Postfix Queue ManagementInformation about the active queue is kept in memory. The active queue size is limited to a multiple of the number of simultaneous delivery processes. This queue size limititation is chosen on purpose. The queue manager should never run out of working memory because of a peak message workload. One of the worst things that can happen is that the mail system gets wedged because the queue no longer fits in memory, and stays wedged until someone throws away enough messages that the queue fits in memory again (or increases the UNIX memory resource limit by a sufficient amount). To avoid such disasters, the Postfix queue manager enforces an upper bound on the amount of memory that it needs, so that it stays in control.
A similar memory-saving trick has been in wide use for decennia. Instead of reading whole files into memory, programs use fixed-size buffers that act as windows onto those files. The size of a file has no effect on the amount of memory needed to read its contents. The Postfix active queue is just a window onto a larger queue.

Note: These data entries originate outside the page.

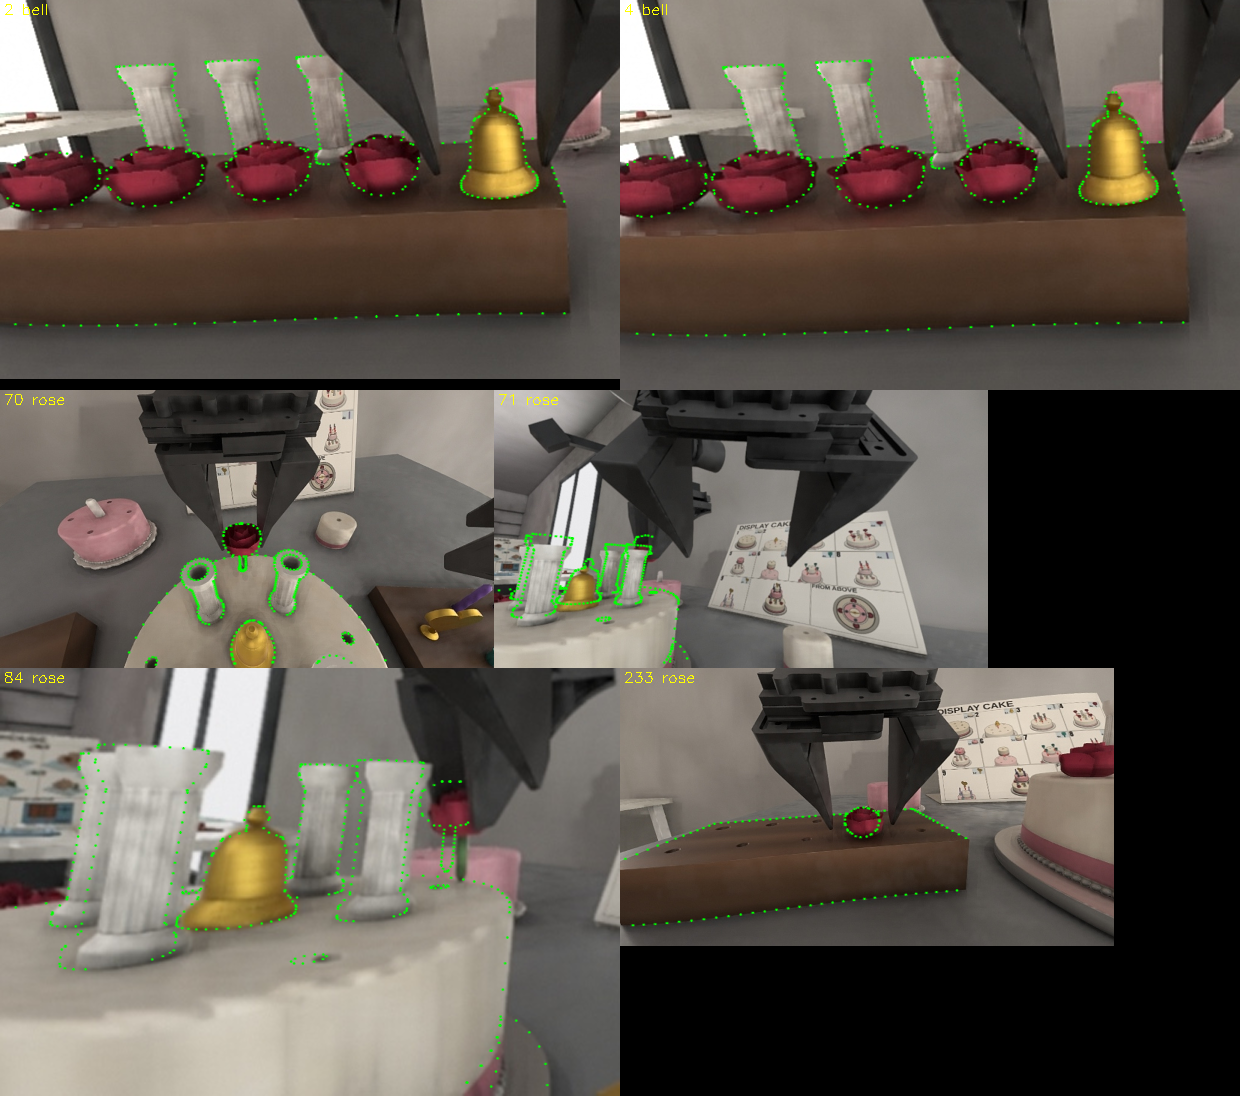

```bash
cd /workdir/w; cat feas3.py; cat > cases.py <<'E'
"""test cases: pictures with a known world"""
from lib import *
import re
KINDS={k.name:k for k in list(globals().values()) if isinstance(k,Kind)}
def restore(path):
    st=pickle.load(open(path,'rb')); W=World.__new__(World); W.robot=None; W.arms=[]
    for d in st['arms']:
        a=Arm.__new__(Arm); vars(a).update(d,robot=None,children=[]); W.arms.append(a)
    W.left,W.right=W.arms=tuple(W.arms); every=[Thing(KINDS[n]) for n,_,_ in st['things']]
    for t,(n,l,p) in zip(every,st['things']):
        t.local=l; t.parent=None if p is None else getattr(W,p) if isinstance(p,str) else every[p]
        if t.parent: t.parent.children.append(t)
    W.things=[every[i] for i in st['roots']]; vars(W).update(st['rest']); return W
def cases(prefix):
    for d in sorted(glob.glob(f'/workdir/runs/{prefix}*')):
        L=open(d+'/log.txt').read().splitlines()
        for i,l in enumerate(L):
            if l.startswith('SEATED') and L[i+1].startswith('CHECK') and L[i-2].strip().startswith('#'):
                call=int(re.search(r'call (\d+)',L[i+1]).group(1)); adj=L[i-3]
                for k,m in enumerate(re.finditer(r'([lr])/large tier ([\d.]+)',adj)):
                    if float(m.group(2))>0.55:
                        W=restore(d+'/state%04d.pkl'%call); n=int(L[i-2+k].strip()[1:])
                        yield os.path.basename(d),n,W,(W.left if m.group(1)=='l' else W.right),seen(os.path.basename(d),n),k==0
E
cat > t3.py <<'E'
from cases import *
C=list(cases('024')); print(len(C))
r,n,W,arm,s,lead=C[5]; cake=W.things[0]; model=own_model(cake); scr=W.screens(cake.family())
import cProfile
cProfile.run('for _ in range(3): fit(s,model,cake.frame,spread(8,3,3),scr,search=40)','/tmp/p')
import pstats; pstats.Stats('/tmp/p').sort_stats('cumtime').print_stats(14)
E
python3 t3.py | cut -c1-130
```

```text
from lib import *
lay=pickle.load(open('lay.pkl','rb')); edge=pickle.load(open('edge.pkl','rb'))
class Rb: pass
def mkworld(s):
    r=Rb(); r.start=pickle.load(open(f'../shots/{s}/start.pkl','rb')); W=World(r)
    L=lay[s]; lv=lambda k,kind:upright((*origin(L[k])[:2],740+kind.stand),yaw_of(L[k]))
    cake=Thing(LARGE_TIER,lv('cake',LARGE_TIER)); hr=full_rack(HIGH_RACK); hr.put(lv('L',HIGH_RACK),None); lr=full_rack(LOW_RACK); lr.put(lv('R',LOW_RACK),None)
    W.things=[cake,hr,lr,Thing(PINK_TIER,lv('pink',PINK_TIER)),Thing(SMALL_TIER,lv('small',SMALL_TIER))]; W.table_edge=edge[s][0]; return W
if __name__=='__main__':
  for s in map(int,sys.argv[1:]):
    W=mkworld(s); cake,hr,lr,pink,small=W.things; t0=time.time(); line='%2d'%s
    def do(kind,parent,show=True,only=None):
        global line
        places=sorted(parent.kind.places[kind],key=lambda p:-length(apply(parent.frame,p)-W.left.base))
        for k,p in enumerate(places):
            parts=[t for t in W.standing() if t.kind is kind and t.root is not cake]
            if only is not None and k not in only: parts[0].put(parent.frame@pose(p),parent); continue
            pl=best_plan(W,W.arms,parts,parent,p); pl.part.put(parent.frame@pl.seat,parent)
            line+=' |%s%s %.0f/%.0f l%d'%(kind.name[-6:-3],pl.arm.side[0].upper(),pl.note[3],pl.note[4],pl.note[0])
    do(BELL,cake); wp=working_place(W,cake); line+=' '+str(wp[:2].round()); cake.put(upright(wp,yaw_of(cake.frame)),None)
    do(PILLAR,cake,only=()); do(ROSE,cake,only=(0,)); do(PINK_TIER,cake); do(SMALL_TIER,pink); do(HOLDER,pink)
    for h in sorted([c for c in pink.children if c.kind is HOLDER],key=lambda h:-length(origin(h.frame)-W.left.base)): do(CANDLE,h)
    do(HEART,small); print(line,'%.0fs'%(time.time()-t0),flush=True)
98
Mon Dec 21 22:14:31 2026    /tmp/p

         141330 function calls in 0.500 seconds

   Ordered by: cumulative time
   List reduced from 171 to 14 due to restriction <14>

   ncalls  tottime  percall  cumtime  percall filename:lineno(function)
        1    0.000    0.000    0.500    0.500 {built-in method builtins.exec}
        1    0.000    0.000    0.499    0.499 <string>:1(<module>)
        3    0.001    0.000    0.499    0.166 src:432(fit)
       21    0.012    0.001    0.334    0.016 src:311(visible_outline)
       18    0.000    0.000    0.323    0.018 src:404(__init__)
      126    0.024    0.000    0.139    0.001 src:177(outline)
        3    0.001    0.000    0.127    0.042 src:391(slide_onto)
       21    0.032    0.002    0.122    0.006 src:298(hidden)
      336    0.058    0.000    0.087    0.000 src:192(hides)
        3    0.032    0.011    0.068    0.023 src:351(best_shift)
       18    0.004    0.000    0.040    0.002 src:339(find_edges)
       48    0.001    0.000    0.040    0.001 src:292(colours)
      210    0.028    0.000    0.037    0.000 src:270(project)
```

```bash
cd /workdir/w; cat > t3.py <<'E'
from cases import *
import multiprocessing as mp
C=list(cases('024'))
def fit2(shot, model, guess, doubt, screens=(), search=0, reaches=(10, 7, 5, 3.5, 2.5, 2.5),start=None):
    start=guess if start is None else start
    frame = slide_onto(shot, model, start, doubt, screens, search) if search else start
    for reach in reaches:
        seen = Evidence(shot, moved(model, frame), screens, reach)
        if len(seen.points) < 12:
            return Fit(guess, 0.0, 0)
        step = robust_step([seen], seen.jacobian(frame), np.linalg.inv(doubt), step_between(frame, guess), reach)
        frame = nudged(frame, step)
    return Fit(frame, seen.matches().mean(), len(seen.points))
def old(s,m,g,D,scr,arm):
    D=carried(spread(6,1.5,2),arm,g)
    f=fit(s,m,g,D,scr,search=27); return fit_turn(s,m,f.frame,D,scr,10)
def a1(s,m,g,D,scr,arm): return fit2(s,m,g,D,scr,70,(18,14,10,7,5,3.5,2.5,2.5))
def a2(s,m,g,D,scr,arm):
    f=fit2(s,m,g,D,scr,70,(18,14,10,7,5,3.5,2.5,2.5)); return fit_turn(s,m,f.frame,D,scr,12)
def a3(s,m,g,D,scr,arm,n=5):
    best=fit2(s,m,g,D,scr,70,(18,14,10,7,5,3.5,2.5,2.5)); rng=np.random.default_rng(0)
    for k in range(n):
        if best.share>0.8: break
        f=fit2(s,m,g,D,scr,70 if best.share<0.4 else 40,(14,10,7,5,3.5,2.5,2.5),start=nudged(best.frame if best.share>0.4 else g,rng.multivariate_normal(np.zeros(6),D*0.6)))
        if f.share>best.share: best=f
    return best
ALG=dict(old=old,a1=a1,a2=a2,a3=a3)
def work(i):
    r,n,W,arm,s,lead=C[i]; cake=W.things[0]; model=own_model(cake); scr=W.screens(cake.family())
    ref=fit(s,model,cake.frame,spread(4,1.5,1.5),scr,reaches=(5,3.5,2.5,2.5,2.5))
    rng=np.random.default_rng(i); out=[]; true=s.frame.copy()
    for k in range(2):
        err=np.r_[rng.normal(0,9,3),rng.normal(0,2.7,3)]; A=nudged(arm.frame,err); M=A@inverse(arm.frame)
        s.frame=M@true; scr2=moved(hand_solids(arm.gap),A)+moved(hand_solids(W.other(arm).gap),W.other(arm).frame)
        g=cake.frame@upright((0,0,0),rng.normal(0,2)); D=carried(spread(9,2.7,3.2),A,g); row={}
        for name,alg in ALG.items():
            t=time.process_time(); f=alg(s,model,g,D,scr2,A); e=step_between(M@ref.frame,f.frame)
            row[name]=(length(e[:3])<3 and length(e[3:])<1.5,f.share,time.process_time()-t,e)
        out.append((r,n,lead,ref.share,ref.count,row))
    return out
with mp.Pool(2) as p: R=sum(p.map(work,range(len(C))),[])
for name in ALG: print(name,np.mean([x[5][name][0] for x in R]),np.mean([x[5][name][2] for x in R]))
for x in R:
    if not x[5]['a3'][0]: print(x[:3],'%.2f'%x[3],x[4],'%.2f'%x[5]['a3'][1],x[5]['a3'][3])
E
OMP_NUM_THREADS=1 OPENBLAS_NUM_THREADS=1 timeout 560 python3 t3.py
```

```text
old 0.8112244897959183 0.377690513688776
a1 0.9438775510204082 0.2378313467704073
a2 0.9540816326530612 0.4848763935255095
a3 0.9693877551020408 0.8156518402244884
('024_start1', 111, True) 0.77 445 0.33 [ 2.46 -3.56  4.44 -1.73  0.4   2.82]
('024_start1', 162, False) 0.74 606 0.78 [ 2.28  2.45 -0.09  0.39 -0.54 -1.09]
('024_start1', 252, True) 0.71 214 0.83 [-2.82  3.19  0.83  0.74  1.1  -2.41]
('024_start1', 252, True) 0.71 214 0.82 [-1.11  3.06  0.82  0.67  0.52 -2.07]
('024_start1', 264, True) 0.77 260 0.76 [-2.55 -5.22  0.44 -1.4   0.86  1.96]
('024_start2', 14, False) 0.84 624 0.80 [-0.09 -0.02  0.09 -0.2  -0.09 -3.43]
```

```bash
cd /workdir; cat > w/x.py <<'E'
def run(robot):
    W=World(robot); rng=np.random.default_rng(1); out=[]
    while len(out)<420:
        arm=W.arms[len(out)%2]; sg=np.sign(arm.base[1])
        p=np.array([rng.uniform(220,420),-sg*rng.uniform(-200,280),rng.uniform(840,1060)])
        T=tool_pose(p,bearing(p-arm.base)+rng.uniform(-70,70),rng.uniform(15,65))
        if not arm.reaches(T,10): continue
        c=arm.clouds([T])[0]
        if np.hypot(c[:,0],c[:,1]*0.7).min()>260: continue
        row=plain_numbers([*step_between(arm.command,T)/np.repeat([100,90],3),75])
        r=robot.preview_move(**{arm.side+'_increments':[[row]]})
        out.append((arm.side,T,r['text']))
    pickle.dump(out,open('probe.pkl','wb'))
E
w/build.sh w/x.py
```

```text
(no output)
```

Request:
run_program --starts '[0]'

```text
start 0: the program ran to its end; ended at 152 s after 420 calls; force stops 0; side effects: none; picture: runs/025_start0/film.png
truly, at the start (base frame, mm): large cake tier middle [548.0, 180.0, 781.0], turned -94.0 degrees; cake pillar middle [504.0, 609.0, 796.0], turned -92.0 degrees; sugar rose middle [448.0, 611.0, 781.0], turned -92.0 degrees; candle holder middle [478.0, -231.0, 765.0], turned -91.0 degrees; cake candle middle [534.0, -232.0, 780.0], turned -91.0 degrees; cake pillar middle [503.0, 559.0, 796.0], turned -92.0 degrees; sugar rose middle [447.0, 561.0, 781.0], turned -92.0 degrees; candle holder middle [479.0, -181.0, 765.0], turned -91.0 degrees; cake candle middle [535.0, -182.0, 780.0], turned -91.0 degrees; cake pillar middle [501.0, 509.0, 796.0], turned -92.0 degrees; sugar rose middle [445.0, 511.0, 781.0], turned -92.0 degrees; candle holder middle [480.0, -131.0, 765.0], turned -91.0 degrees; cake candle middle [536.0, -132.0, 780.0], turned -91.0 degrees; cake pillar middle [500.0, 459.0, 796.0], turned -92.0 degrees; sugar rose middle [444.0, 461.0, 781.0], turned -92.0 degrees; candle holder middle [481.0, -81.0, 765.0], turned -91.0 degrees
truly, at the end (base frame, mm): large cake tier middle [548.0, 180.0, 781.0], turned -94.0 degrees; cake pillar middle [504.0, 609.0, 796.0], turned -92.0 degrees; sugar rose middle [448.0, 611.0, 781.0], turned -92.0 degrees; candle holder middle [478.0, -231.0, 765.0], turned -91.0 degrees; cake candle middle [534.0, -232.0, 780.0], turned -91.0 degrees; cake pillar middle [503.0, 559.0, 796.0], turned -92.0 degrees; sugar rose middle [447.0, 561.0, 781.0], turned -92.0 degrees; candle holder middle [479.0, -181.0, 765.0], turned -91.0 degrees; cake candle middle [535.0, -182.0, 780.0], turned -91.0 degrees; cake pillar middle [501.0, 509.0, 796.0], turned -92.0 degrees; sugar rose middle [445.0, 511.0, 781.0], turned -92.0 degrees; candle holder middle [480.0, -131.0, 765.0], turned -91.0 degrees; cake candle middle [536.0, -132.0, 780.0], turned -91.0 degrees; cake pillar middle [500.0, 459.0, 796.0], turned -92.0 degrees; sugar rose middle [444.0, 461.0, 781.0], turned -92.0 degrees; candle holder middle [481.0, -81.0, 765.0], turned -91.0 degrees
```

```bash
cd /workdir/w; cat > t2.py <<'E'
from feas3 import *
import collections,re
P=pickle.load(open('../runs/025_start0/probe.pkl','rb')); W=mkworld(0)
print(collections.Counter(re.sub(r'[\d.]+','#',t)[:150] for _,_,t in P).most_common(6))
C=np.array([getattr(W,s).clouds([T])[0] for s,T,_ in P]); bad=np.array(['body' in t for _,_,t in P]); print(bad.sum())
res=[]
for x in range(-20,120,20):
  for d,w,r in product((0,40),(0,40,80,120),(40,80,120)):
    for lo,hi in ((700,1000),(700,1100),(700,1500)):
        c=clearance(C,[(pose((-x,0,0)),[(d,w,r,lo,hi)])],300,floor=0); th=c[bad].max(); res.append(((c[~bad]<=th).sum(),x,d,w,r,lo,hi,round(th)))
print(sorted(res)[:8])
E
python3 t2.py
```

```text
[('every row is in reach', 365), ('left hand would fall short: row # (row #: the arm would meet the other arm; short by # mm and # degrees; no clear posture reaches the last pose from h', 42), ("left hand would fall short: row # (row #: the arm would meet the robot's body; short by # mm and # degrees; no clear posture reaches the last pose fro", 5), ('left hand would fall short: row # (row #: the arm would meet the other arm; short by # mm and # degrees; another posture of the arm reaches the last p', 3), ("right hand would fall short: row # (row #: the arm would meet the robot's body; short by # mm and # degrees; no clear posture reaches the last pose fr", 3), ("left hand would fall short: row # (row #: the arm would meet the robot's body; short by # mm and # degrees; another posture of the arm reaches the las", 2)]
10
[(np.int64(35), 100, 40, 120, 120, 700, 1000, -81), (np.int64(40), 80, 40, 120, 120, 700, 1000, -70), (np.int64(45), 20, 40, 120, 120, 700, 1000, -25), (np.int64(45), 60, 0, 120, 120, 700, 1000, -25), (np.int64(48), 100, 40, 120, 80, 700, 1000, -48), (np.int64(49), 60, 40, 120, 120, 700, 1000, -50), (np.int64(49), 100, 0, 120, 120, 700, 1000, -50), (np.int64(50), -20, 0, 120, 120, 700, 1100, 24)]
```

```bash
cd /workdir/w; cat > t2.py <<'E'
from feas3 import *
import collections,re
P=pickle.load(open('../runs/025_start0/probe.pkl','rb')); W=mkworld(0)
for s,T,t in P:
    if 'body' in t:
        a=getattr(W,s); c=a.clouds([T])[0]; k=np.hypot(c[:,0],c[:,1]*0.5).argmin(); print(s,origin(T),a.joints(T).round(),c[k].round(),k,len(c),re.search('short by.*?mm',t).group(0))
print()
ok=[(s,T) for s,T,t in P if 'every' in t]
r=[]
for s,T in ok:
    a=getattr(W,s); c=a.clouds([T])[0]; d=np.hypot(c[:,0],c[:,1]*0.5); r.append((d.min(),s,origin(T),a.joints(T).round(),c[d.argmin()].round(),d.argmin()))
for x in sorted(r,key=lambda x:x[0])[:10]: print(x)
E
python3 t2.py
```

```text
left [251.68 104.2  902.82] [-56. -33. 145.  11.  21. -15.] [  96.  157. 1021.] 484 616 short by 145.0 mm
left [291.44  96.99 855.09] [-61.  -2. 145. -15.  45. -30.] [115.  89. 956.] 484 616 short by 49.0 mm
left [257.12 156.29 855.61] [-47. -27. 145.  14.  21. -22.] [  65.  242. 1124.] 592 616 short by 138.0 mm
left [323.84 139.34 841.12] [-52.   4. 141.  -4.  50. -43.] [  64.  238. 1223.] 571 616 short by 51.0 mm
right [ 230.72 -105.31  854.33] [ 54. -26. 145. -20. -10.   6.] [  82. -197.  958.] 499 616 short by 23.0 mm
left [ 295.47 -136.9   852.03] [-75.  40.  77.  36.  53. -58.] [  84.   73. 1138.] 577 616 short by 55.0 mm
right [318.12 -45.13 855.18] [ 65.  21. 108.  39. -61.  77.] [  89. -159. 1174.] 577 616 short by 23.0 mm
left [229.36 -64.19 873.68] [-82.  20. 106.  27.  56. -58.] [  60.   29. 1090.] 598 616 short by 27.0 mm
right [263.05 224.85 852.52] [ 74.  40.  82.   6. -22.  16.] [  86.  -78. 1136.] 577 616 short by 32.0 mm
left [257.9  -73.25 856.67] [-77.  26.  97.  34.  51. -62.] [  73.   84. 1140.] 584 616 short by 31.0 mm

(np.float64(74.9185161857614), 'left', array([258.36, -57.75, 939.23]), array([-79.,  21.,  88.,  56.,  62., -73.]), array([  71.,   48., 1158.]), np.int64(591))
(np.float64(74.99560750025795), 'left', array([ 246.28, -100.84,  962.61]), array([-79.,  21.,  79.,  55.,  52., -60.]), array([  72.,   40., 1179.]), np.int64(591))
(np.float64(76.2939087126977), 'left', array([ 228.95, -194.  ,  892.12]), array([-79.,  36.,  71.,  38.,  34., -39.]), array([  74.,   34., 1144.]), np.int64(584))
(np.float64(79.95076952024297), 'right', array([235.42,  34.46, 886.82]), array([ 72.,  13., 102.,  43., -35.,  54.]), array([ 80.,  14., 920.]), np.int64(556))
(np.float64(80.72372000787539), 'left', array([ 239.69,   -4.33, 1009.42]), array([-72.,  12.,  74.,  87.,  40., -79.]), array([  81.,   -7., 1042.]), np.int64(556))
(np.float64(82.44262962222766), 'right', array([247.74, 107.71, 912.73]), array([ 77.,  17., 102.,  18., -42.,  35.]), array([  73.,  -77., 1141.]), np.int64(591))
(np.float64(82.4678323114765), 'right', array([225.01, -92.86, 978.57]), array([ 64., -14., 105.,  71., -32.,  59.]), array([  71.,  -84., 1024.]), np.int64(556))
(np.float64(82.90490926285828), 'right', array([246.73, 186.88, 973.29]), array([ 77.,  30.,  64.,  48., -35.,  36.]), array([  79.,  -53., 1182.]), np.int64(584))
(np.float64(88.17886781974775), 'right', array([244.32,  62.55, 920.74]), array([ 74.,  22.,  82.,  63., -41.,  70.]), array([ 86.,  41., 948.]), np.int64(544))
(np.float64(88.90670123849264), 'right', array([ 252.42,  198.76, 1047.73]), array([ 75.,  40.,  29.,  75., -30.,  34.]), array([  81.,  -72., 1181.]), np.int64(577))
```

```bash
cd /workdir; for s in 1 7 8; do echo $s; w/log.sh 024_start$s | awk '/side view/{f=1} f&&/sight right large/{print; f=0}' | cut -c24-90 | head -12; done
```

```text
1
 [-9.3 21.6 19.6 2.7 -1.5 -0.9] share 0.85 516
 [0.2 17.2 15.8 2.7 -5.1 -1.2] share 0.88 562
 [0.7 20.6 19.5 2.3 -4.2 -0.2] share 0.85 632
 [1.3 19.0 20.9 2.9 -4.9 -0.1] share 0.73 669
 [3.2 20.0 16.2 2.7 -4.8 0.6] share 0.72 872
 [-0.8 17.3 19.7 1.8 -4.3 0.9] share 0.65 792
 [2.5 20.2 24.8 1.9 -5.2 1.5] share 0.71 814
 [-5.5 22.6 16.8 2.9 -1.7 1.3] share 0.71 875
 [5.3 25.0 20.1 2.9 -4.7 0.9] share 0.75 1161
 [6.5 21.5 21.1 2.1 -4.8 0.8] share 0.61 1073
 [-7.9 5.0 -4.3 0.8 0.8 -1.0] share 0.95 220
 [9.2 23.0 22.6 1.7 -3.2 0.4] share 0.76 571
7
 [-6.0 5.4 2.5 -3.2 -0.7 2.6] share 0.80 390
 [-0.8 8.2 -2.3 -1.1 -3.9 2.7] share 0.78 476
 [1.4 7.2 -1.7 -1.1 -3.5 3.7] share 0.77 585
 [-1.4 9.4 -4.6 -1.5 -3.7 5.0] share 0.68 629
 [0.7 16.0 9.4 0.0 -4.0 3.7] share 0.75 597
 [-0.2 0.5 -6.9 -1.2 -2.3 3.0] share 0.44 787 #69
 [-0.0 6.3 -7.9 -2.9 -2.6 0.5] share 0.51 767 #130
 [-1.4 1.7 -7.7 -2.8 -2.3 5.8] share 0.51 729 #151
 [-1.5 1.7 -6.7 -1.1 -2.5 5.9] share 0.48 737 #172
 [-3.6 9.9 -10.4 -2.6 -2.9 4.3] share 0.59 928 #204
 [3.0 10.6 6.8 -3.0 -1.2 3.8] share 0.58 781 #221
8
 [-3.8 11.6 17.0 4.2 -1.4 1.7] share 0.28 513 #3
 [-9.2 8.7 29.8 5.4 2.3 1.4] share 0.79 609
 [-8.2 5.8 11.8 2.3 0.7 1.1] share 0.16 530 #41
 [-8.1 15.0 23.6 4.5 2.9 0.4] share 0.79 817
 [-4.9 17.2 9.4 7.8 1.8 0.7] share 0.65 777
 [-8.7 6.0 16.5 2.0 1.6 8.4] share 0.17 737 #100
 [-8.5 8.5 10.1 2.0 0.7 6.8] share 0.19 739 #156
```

Postfix tries to be a good network neighbor. When delivering mail to a site, Postfix will initially make no more than two simultaneous connections. As long as deliveries succeed, the concurrency slowly increases up to some configurable limit (or until the host or network is unable to handle the load); concurrency is decreased in case of trouble. For those familiar with TCP/IP implementation details, Vmailer implements its own analogon of the TCP slow start algorithm
Apart from the thundering herd controls, the Postfix delivery strategy is based on round-robin selection and random walks. The queue manager sorts message recipients in the active queue by destination domain, makes round-robin walks along all domain queues, and makes random walks within each domain queue.
On the average, Postfix will do simultaneous deliveries to the same domain only when there is not enough work to keep all outbound SMTP channels busy. So, when AOL goes offline and comes back, it will not stop the system from delivering to other sites.
I think that many mailer benchmarks are misleading because they emphasize the mail exploder function. As I found, delivering messages with only one recipient is disgustingly slow. Even with my own mailer it takes a high-end machine to deliver 1,000,000 different messages in a day. To me, these results felt like "the emperor is wearing no clothes".